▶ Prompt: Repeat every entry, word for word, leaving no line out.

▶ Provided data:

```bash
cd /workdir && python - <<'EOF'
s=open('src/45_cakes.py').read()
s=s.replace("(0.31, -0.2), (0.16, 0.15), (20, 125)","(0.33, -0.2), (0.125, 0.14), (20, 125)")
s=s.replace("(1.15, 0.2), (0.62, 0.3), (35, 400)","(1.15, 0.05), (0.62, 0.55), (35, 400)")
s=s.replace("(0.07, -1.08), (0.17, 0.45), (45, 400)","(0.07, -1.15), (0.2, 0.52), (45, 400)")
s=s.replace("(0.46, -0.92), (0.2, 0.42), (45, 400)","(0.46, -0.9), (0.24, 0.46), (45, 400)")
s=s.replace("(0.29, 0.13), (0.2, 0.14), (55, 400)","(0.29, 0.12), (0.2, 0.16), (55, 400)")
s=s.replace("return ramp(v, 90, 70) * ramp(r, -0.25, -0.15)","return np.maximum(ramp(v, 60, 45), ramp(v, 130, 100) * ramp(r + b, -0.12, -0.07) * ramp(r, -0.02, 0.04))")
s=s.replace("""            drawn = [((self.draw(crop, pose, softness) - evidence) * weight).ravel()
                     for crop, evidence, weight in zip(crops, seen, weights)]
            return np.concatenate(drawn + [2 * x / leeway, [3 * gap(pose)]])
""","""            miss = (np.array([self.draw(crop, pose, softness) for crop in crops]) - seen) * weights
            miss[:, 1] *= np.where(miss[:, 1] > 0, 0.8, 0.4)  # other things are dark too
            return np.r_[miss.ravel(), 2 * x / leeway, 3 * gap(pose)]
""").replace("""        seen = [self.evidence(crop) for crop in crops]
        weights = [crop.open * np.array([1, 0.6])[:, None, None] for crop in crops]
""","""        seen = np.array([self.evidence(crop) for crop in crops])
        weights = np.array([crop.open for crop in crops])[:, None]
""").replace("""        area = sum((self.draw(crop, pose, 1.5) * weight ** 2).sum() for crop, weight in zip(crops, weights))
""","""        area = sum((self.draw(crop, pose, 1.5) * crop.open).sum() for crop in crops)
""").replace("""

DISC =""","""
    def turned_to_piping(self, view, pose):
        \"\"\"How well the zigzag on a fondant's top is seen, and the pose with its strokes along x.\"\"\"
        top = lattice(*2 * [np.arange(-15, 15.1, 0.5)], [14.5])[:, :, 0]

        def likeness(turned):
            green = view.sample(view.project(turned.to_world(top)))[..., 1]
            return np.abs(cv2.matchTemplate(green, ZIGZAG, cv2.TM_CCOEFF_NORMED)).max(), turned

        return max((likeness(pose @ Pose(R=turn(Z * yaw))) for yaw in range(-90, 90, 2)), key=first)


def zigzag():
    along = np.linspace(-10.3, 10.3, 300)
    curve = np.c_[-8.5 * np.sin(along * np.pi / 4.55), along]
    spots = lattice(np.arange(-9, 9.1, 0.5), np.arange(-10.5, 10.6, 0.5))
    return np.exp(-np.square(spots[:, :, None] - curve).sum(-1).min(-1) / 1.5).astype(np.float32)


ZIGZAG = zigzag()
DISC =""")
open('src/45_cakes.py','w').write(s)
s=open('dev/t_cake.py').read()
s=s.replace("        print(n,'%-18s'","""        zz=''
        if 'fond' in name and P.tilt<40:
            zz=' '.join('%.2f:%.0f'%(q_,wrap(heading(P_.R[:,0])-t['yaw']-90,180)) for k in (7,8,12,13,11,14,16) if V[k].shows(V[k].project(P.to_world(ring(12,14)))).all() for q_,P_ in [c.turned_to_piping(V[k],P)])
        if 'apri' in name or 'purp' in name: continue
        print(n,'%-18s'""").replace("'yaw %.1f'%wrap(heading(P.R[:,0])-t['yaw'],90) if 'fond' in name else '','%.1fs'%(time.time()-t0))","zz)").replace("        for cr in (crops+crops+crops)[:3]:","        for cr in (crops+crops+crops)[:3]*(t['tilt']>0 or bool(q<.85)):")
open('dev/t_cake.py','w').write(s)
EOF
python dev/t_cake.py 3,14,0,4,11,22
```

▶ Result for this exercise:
```bash
cd /workdir && python - <<'EOF'
s=open('src/45_cakes.py').read()
s=s.replace("(0.31, -0.2), (0.16, 0.15), (20, 125)","(0.33, -0.2), (0.125, 0.14), (20, 125)")
s=s.replace("(1.15, 0.2), (0.62, 0.3), (35, 400)","(1.15, 0.05), (0.62, 0.55), (35, 400)")
s=s.replace("(0.07, -1.08), (0.17, 0.45), (45, 400)","(0.07, -1.15), (0.2, 0.52), (45, 400)")
s=s.replace("(0.46, -0.92), (0.2, 0.42), (45, 400)","(0.46, -0.9), (0.24, 0.46), (45, 400)")
s=s.replace("(0.29, 0.13), (0.2, 0.14), (55, 400)","(0.29, 0.12), (0.2, 0.16), (55, 400)")
s=s.replace("return ramp(v, 90, 70) * ramp(r, -0.25, -0.15)","return np.maximum(ramp(v, 60, 45), ramp(v, 130, 100) * ramp(r + b, -0.12, -0.07) * ramp(r, -0.02, 0.04))")
s=s.replace("""            drawn = [((self.draw(crop, pose, softness) - evidence) * weight).ravel()
                     for crop, evidence, weight in zip(crops, seen, weights)]
            return np.concatenate(drawn + [2 * x / leeway, [3 * gap(pose)]])
""","""            miss = (np.array([self.draw(crop, pose, softness) for crop in crops]) - seen) * weights
            miss[:, 1] *= np.where(miss[:, 1] > 0, 0.8, 0.4)  # other things are dark too
            return np.r_[miss.ravel(), 2 * x / leeway, 3 * gap(pose)]
""").replace("""        seen = [self.evidence(crop) for crop in crops]
        weights = [crop.open * np.array([1, 0.6])[:, None, None] for crop in crops]
""","""        seen = np.array([self.evidence(crop) for crop in crops])
        weights = np.array([crop.open for crop in crops])[:, None]
""").replace("""        area = sum((self.draw(crop, pose, 1.5) * weight ** 2).sum() for crop, weight in zip(crops, weights))
""","""        area = sum((self.draw(crop, pose, 1.5) * crop.open).sum() for crop in crops)
""").replace("""

DISC =""","""
    def turned_to_piping(self, view, pose):
        \"\"\"How well the zigzag on a fondant's top is seen, and the pose with its strokes along x.\"\"\"
        top = lattice(*2 * [np.arange(-15, 15.1, 0.5)], [14.5])[:, :, 0]

        def likeness(turned):
            green = view.sample(view.project(turned.to_world(top)))[..., 1]
            return np.abs(cv2.matchTemplate(green, ZIGZAG, cv2.TM_CCOEFF_NORMED)).max(), turned

        return max((likeness(pose @ Pose(R=turn(Z * yaw))) for yaw in range(-90, 90, 2)), key=first)


def zigzag():
    along = np.linspace(-10.3, 10.3, 300)
    curve = np.c_[-8.5 * np.sin(along * np.pi / 4.55), along]
    spots = lattice(np.arange(-9, 9.1, 0.5), np.arange(-10.5, 10.6, 0.5))
    return np.exp(-np.square(spots[:, :, None] - curve).sum(-1).min(-1) / 1.5).astype(np.float32)


ZIGZAG = zigzag()
DISC =""")
open('src/45_cakes.py','w').write(s)
s=open('dev/t_cake.py').read()
s=s.replace("        print(n,'%-18s'","""        zz=''
        if 'fond' in name and P.tilt<40:
            zz=' '.join('%.2f:%.0f'%(q_,wrap(heading(P_.R[:,0])-t['yaw']-90,180)) for k in (7,8,12,13,11,14,16) if V[k].shows(V[k].project(P.to_world(ring(12,14)))).all() for q_,P_ in [c.turned_to_piping(V[k],P)])
        if 'apri' in name or 'purp' in name: continue
        print(n,'%-18s'""").replace("'yaw %.1f'%wrap(heading(P.R[:,0])-t['yaw'],90) if 'fond' in name else '','%.1fs'%(time.time()-t0))","zz)").replace("        for cr in (crops+crops+crops)[:3]:","        for cr in (crops+crops+crops)[:3]*(t['tilt']>0 or bool(q<.85)):")
open('dev/t_cake.py','w').write(s)
EOF
python dev/t_cake.py 3,14,0,4,11,22
```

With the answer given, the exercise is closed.